Bitcoin is still legal to use voluntarily. Private businesses can accept it. The Bitcoin Office continues operating educational programs and capital markets development. The January 2025 amendment removed the mandate; it didn’t ban Bitcoin.
The IMF deal’s transparency requirements may end up creating better conditions for genuine adoption than the mandate ever did. As the Americas Quarterly analysis noted, the deal forces accountability and anti-money laundering frameworks that the original Bitcoin Law lacked. A cleaner, more transparent regulatory environment could support the voluntary, trust-based adoption that El Zonte demonstrated is possible.
What this means for other countries
Several countries with inflation or currency instability have watched El Salvador closely. The data sends a clear message.
The remittance efficiency argument didn’t work because on-chain fees undermined the cost advantage. Mandatory acceptance can’t be enforced in a cash-heavy economy without digital infrastructure. El Salvador ranked last in Latin America on the IDB’s 2023 Broadband Development Index; Bitcoin adoption at scale requires internet access. The IMF will push back, and the IMF has real leverage over developing-country finances.
The distinction that matters most: the experiment failed at the mandated top-down rollout. It didn’t fail at voluntary community-based adoption. Those are different things. El Zonte still exists.

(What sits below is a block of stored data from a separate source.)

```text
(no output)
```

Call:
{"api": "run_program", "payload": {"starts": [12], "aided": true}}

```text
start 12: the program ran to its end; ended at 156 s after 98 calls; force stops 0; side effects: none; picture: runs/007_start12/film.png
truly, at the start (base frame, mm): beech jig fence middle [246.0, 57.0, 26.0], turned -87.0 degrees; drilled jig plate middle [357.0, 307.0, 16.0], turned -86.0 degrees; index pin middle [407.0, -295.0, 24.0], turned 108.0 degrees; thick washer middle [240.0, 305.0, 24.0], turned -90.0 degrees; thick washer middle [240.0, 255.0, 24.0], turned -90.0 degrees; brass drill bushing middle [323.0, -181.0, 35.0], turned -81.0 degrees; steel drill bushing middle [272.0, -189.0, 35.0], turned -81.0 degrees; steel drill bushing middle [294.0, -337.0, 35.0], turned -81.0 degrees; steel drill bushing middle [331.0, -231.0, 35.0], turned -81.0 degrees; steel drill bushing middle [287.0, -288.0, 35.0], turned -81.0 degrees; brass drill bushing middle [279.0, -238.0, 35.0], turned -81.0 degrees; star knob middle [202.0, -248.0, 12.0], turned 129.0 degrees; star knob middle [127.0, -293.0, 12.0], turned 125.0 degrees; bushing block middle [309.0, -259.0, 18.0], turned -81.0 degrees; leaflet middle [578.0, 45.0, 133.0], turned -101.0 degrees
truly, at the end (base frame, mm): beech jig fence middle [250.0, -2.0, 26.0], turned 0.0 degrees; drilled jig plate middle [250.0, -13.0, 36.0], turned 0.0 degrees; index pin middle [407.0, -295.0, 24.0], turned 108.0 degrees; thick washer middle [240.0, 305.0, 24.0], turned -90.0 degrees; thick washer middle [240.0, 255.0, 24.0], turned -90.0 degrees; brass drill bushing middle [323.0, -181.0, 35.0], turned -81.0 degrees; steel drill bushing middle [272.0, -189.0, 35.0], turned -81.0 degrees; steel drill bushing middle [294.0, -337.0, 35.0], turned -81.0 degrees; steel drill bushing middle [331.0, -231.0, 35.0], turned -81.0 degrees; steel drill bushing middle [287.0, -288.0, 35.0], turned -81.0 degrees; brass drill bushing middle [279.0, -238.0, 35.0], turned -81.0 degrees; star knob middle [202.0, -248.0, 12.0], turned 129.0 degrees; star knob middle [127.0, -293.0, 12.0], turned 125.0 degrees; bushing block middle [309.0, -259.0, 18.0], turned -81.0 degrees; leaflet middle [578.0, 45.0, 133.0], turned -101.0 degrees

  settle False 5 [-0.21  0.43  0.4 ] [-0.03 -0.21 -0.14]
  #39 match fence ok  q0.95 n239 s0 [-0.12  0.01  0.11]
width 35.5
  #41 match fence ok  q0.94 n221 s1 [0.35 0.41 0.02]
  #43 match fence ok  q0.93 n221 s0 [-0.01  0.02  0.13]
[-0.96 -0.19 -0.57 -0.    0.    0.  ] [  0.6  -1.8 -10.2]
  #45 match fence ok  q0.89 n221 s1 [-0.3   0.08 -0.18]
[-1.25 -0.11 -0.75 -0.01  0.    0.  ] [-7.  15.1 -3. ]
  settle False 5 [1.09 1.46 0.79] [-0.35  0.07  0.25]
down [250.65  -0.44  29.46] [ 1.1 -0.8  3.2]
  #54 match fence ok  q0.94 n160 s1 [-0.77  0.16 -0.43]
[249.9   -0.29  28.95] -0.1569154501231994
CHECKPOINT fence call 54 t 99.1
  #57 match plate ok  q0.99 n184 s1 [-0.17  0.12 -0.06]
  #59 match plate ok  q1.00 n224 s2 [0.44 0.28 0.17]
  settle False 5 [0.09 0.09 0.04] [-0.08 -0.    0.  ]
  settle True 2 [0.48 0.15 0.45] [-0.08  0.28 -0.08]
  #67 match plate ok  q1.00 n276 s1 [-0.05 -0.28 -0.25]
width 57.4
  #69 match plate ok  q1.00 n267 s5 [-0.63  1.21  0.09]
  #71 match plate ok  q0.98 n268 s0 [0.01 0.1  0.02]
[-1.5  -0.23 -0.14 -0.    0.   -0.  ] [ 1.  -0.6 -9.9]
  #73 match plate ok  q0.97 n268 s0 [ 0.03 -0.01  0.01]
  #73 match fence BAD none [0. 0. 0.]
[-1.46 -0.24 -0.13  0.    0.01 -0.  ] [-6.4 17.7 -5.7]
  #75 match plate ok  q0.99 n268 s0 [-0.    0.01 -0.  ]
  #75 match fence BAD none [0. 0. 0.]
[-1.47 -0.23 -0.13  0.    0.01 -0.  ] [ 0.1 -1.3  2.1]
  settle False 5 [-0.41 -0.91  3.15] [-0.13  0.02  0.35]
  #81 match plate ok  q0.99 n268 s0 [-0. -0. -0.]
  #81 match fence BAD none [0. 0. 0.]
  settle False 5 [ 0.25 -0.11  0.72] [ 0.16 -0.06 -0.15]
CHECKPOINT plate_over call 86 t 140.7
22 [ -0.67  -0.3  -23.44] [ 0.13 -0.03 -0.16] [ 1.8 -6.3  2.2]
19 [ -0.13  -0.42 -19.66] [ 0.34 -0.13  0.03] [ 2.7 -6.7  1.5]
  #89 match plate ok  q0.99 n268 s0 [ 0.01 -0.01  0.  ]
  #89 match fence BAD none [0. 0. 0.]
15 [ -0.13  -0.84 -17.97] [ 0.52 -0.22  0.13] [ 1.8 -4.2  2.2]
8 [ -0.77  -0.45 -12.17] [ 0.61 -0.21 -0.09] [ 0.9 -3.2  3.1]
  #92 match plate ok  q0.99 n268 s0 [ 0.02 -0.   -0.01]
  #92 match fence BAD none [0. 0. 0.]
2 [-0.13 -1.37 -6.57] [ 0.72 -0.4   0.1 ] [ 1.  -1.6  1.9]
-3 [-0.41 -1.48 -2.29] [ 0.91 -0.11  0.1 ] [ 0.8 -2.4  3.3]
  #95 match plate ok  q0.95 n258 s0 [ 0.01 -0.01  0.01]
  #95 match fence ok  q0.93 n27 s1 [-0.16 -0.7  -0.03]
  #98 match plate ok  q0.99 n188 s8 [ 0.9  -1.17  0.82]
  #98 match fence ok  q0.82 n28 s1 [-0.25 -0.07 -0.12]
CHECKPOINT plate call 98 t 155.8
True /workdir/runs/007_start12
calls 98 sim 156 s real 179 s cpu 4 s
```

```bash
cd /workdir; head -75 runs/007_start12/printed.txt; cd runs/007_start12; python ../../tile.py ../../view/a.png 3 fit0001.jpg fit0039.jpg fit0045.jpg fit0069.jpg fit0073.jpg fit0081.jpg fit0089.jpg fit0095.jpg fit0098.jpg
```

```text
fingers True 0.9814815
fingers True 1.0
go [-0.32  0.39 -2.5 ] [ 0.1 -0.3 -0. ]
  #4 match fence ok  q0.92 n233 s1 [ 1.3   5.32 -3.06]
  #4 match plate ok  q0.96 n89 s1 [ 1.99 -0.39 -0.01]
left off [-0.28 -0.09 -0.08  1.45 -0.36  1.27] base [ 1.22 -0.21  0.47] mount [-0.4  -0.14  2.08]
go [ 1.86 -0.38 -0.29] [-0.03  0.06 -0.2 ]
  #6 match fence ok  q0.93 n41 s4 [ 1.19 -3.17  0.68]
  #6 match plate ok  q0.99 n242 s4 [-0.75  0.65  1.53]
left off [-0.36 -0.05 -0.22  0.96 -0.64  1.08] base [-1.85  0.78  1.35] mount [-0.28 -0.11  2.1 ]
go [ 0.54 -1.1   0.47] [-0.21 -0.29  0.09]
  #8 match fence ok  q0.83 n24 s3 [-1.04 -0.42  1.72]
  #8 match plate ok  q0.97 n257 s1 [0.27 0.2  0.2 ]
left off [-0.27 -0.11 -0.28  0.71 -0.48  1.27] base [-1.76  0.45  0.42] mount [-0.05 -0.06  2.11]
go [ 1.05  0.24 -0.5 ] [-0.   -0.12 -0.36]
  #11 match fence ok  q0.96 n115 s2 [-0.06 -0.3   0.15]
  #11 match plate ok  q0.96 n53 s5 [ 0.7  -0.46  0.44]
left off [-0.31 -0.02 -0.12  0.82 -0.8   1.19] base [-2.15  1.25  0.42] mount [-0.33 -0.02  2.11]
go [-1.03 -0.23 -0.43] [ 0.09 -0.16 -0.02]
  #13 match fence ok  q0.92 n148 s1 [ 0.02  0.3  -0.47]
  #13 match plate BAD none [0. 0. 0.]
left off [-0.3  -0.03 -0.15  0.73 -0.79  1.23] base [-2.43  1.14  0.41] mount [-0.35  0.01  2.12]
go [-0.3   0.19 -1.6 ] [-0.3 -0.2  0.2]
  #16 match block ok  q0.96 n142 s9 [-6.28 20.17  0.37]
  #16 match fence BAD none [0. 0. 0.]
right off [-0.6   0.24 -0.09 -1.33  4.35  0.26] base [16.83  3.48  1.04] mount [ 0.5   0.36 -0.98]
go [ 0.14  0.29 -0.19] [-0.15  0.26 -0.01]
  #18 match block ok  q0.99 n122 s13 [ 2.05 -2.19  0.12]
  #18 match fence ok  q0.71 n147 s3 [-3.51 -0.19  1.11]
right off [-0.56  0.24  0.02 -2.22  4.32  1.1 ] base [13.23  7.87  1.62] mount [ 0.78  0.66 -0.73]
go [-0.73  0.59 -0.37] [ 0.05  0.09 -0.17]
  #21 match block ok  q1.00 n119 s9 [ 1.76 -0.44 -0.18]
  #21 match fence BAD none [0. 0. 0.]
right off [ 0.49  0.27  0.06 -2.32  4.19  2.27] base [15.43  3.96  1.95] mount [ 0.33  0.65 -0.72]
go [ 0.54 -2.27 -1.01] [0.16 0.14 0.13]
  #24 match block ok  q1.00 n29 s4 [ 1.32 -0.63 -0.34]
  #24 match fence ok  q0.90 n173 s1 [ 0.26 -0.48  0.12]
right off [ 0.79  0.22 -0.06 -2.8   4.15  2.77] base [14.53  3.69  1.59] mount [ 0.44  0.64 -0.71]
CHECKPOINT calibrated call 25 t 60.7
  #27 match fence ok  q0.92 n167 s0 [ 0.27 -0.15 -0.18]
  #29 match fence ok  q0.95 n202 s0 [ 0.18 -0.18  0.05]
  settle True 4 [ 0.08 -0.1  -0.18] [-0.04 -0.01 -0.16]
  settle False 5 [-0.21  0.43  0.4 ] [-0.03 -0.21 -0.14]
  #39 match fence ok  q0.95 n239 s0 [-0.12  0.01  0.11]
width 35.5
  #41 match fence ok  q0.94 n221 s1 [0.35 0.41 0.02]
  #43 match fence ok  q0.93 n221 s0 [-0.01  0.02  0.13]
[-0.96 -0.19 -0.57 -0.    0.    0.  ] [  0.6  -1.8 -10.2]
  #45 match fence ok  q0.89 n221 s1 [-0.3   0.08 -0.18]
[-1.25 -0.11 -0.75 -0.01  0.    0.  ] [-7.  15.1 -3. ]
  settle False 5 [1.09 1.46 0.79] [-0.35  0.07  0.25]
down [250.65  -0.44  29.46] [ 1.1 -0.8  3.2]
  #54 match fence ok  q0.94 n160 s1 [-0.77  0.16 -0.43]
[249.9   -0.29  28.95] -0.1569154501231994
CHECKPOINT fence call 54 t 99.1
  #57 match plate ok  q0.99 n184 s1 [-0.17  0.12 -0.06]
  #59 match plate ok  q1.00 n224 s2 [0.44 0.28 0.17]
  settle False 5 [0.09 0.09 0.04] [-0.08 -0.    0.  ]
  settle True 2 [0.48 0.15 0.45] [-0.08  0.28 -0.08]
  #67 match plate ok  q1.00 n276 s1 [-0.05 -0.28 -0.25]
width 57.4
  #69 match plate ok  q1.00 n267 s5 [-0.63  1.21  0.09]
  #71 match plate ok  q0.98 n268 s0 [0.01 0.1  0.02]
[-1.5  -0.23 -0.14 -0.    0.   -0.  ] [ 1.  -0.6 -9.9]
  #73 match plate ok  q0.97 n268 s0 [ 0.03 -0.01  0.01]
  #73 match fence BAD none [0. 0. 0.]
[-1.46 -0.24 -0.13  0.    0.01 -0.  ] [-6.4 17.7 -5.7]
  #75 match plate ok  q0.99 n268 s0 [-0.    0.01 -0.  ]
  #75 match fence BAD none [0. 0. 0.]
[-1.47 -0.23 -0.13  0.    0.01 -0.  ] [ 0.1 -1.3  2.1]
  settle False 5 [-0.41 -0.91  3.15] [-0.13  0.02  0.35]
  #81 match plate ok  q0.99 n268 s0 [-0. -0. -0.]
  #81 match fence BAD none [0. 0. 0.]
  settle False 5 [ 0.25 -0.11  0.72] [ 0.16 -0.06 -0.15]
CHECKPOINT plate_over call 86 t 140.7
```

That model still works.
Sources
- El Salvador to Shut or Sell Chivo Crypto Wallet as Part of $3.5B IMF Deal — CoinDesk, December 19, 2024
- In El Salvador, Bitcoin’s Retreat Left Valuable Lessons — Americas Quarterly, José Ignacio Hernández, March 24, 2025
- IMF softens stance as El Salvador’s Bitcoin bet coincides with economic rebound — Crypto.news, December 24, 2025
- El Salvador Advances Chivo Wallet Sale Despite Bukele’s Bitcoin Buying Pledge — Tico Times, December 24, 2025
- Bitcoin in El Salvador — Wikipedia (aggregating primary sources including UCA/IUDOP polling, NBER Working Paper 29968, Chamber of Commerce data)
- IMF Country Report No. 25/68 — IMF, March 2025 (remittance data: 1.75%)
- El Salvador government Bitcoin holdings — Bitcoin Treasuries (sourcing Bitcoin Office of El Salvador), accessed February 18, 2026
- The Economist: El Salvador’s wild crypto experiment ends in failure — The Economist, March 2, 2025
- El Salvador: Bitcoin apenas se usa para remesas — El País, September 2023 (2023 remittance figure: 1.3%)
Data and pipeline status as of February 18, 2026.